Master's Group Project
Year
2025

Fishing for change: a bioeconomic analysis comparing policy scenarios to manage distant water fishing in Liberia

Faculty Advisors
Anastasia Quintana
Clients
Conservation International, Center for Oceans (Liberia)
Deliverables

Proposal

Fishing boat on the water with a sunset behind it and birds flying around the boat.
Description

As the global demand for seafood grows, high-capacity industrial fishing fleets are increasingly operating further away from their own and largely overexploited Exclusive Economic Zones (EEZs), often in the High Seas or the EEZs of developing nations (Berkes et al. 2006). This practice, known as distant water fishing (DWF), has intensified pressure on ocean ecosystems and the people who rely on them. It is often associated with overfishing, conflict, and illegal practices, including human and labor rights abuses (ibid; Environmental Justice Foundation 2024).

The Republic of Liberia, a coastal country in West Africa, has opened its EEZ to DWFs from the European Union (EU) and China, along with private fleets, in exchange for a fee regulated through access agreements. These access agreements generate steady income for Liberia’s government and the National Fisheries and Aquaculture Authority (NaFaa) (Conservational International 2023). However, DWF fleets also negatively affect Liberia’s domestic fishing fleets, local communities, and marine ecosystems by overharvesting, competing for fish stocks, and damaging ecosystems through trawling via access agreements (Mechanix 2019 & Oberle 2016). Over the past two years, Conservational International (CI) has been documenting the harmful effects of the DWF fleet and working with policymakers to identify solutions to these problems.

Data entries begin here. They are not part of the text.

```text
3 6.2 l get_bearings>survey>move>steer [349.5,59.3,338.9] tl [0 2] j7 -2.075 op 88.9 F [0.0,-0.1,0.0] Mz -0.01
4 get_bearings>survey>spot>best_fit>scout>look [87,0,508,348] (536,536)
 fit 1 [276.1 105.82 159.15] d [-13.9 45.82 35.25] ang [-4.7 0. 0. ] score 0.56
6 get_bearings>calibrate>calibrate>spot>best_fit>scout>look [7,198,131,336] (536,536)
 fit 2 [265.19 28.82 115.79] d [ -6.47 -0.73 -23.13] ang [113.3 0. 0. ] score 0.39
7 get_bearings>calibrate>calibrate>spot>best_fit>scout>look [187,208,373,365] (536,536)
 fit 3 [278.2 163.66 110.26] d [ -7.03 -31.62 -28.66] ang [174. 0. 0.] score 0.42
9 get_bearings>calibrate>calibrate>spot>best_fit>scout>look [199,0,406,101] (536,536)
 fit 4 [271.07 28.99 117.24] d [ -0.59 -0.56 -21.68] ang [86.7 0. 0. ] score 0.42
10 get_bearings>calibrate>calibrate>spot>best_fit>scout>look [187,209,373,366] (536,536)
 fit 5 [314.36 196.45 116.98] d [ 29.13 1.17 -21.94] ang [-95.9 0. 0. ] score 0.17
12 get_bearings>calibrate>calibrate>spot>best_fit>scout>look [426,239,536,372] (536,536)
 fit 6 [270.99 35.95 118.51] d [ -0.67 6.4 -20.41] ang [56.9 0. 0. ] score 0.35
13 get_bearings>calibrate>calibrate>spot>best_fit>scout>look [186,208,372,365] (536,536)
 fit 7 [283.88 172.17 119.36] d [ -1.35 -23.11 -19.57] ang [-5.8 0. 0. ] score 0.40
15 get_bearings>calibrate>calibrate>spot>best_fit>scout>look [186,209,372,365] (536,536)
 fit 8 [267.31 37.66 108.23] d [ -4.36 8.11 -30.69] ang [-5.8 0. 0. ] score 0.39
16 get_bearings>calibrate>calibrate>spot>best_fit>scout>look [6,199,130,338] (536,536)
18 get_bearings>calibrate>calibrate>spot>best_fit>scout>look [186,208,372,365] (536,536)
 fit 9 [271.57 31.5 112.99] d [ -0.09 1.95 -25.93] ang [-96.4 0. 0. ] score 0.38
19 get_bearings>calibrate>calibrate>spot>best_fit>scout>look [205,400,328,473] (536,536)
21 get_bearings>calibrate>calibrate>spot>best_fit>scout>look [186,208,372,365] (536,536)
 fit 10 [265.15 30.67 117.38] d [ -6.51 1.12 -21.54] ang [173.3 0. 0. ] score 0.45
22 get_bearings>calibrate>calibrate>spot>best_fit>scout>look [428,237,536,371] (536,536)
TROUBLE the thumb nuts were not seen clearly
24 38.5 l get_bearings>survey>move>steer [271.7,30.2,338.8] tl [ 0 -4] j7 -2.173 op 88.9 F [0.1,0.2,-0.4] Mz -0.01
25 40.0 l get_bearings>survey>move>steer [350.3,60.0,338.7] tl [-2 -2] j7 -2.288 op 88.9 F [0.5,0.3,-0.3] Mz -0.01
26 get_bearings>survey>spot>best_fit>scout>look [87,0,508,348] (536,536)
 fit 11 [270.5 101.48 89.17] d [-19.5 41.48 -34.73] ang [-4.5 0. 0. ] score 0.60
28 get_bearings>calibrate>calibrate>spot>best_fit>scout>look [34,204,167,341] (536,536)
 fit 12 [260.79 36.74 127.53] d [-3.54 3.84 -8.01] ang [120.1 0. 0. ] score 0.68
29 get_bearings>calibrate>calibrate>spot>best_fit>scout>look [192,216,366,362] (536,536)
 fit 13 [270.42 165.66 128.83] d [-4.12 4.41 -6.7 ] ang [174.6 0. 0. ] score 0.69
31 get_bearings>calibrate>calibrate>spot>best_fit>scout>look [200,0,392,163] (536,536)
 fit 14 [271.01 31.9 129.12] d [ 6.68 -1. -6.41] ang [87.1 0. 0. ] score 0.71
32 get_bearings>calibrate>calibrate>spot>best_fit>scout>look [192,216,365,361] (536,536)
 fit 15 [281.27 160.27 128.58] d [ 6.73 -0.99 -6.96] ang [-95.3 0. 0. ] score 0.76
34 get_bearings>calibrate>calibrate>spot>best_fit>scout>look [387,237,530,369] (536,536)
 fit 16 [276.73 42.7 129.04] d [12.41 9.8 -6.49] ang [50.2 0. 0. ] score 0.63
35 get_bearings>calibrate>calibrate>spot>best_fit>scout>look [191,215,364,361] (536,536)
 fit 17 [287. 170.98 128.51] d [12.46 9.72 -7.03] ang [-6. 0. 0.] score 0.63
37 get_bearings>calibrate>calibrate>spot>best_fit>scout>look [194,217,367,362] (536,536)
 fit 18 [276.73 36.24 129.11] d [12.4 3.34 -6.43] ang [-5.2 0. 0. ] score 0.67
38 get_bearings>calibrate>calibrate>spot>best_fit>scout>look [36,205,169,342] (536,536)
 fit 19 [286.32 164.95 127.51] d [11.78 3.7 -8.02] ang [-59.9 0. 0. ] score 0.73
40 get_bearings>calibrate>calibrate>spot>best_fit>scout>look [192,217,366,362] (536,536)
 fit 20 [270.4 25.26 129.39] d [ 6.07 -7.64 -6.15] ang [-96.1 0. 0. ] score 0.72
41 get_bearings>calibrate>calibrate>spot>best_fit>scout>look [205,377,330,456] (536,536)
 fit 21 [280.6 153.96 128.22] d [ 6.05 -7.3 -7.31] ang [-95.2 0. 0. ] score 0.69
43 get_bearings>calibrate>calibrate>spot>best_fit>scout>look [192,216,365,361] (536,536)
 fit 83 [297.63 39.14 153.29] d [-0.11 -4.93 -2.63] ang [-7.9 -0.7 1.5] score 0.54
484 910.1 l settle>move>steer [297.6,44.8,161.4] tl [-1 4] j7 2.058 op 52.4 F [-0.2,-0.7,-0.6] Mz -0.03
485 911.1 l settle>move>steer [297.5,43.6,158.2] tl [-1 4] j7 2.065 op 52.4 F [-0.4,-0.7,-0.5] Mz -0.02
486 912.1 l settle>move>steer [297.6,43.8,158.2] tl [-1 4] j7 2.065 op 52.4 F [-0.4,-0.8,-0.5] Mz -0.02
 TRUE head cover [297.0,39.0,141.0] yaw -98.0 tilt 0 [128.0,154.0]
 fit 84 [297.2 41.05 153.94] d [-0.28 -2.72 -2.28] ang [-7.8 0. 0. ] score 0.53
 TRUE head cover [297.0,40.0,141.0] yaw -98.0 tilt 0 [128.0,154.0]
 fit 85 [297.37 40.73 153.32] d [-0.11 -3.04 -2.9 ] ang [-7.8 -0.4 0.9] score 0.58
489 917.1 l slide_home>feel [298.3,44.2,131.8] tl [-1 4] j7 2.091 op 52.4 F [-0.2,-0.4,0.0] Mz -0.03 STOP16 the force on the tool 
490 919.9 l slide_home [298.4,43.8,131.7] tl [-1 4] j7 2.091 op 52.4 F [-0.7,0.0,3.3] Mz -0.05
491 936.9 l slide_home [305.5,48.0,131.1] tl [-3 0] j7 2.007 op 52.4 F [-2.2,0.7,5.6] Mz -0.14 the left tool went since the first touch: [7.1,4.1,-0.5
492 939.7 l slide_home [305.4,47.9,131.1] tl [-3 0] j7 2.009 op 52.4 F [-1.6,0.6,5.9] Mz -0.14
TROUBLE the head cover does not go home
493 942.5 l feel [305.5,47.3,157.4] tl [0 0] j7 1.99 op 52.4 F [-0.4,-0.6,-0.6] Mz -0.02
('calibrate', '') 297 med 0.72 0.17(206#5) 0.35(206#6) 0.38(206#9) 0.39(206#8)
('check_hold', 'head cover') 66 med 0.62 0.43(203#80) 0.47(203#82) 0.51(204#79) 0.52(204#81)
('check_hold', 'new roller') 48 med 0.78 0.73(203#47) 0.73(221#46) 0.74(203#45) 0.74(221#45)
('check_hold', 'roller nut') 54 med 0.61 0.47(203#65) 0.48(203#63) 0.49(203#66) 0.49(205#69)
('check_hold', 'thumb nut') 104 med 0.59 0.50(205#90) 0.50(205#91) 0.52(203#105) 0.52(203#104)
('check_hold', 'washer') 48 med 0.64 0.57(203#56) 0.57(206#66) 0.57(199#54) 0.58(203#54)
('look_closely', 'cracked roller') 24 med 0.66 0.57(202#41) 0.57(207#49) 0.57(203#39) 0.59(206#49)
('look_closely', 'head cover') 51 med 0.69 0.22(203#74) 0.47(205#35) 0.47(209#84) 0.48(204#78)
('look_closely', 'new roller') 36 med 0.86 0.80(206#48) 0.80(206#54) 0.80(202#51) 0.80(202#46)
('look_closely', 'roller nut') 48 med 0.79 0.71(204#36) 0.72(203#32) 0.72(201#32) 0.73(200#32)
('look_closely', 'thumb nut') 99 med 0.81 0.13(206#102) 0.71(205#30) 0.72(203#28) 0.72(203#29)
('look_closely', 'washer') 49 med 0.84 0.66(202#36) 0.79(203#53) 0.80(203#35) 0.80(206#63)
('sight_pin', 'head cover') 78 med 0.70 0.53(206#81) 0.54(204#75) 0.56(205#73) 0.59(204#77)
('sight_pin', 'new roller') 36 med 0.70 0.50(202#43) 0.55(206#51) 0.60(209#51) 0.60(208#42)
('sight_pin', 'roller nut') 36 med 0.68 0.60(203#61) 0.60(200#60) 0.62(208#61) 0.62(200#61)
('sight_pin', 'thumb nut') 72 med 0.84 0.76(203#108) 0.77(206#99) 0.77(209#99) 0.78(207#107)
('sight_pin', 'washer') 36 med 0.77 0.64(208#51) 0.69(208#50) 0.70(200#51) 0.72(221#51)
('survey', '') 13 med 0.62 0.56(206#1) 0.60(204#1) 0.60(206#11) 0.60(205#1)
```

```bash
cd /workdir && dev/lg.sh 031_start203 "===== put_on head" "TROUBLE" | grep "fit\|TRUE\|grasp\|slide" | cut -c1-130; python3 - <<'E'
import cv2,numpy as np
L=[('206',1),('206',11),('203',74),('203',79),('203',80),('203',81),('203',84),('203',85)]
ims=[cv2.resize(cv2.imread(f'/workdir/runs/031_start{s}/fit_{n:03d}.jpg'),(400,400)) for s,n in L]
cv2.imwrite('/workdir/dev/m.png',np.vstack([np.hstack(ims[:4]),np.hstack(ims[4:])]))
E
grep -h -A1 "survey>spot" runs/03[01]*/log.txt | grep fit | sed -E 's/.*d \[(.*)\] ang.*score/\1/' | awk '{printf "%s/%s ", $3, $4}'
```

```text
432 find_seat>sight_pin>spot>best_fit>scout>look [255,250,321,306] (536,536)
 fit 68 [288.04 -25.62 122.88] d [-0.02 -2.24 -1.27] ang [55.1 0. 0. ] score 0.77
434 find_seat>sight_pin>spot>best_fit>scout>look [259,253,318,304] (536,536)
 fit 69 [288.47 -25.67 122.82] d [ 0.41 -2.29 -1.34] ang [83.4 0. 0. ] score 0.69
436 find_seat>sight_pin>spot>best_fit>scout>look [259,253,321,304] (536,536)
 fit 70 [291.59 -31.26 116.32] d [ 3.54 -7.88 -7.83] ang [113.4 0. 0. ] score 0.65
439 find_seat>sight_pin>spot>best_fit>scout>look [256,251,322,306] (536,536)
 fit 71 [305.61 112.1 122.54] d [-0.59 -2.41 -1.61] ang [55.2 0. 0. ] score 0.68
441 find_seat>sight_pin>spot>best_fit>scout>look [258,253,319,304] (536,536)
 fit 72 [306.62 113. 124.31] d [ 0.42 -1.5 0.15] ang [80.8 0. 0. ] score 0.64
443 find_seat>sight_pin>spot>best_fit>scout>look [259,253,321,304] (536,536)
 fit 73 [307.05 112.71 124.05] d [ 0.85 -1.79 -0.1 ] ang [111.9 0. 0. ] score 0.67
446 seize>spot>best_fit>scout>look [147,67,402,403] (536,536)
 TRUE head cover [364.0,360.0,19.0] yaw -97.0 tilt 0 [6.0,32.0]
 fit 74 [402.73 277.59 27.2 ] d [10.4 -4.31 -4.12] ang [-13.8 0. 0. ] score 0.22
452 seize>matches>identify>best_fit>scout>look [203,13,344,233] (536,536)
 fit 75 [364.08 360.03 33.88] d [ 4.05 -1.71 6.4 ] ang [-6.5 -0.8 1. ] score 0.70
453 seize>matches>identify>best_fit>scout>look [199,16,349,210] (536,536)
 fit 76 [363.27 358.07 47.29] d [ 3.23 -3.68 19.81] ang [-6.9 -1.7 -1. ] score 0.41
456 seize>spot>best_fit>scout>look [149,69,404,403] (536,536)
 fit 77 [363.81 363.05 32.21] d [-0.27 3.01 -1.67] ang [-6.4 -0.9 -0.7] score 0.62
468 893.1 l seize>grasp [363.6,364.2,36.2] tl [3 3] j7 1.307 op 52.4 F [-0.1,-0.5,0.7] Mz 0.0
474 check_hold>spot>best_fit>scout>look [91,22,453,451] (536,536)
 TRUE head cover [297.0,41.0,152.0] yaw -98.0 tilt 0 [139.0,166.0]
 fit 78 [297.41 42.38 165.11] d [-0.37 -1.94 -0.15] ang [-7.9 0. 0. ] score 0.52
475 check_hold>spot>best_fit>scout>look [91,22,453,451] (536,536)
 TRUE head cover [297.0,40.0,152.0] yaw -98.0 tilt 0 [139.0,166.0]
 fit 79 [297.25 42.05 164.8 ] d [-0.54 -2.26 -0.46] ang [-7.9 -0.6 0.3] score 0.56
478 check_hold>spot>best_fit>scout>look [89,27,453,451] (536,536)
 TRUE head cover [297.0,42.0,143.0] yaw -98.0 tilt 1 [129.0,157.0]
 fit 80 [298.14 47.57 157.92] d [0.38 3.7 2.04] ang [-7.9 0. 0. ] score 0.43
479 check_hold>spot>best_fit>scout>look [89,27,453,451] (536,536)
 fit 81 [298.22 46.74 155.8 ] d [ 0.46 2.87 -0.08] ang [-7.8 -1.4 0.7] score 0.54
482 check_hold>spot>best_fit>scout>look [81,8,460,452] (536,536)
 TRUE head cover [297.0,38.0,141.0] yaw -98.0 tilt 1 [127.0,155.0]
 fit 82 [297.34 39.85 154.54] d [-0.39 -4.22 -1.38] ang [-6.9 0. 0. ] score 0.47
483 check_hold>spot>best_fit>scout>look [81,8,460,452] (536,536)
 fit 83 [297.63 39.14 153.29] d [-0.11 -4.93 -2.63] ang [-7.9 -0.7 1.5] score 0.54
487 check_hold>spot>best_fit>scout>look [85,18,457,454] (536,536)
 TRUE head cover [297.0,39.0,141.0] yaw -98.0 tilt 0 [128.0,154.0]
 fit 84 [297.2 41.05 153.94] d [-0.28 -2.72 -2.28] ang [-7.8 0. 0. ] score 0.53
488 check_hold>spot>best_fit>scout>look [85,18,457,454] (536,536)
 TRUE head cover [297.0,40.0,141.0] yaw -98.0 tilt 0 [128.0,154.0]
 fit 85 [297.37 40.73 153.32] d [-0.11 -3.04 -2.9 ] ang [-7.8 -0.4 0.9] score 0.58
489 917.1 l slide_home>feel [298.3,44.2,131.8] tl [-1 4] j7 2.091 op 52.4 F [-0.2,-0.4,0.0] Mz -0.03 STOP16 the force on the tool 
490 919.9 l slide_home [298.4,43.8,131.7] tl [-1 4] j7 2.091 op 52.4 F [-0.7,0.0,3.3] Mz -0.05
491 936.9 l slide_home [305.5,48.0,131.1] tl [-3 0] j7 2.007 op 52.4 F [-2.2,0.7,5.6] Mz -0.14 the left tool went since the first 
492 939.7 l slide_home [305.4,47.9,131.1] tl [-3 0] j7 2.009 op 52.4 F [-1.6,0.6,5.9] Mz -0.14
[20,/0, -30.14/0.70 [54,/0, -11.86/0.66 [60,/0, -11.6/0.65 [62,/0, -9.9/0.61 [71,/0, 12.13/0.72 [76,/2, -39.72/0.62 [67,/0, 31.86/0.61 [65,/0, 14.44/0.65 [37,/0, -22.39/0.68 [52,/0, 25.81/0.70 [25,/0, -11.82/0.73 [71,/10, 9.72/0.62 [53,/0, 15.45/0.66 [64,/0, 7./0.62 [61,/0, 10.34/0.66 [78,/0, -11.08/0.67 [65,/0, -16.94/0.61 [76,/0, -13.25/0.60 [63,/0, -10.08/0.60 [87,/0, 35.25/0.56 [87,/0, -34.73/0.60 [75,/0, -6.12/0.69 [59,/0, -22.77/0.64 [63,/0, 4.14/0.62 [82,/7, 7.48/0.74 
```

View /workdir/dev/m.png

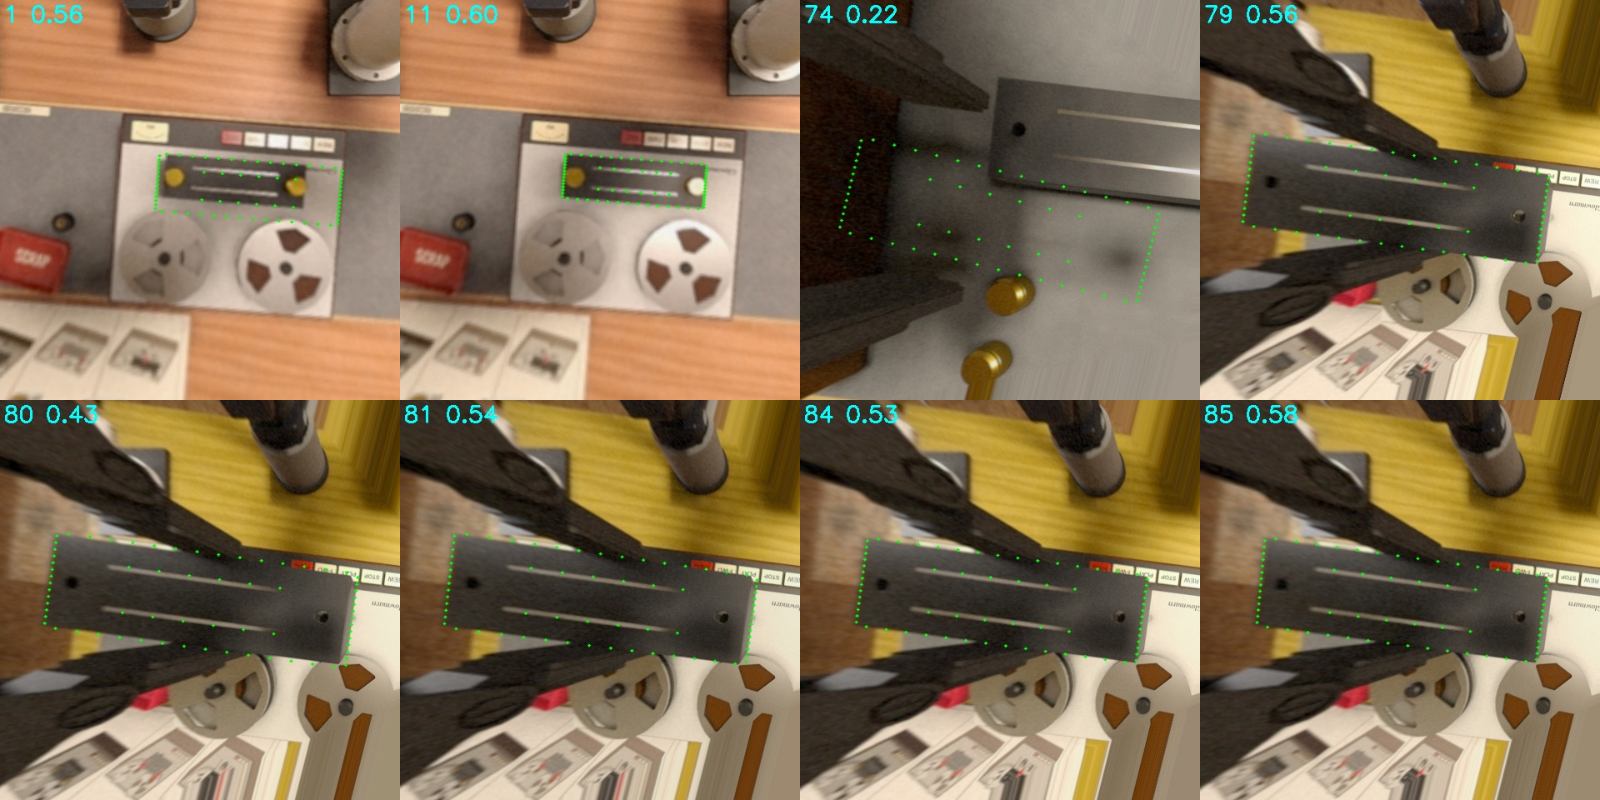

With collaboration from CI, this project seeks to better understand the extent of DWF impacts in Liberia by exploring how modifying DWF access to Liberian waters affects ecological and economic outcomes. Specifically, we will combine economic, environmental, and social metrics in a framework to explore how reducing inshore trawling by DWF vessels affects fish stock biomass and fishery-related income for Liberia. Using our bioeconomic framework, we will estimate changes under several policy scenarios and ultimately conduct a cost-benefit analysis for each. Based on our analysis's quantitative and qualitative outcomes, we will identify key trade-offs that will assist Conservational International and its Liberian partners in their decision-making process.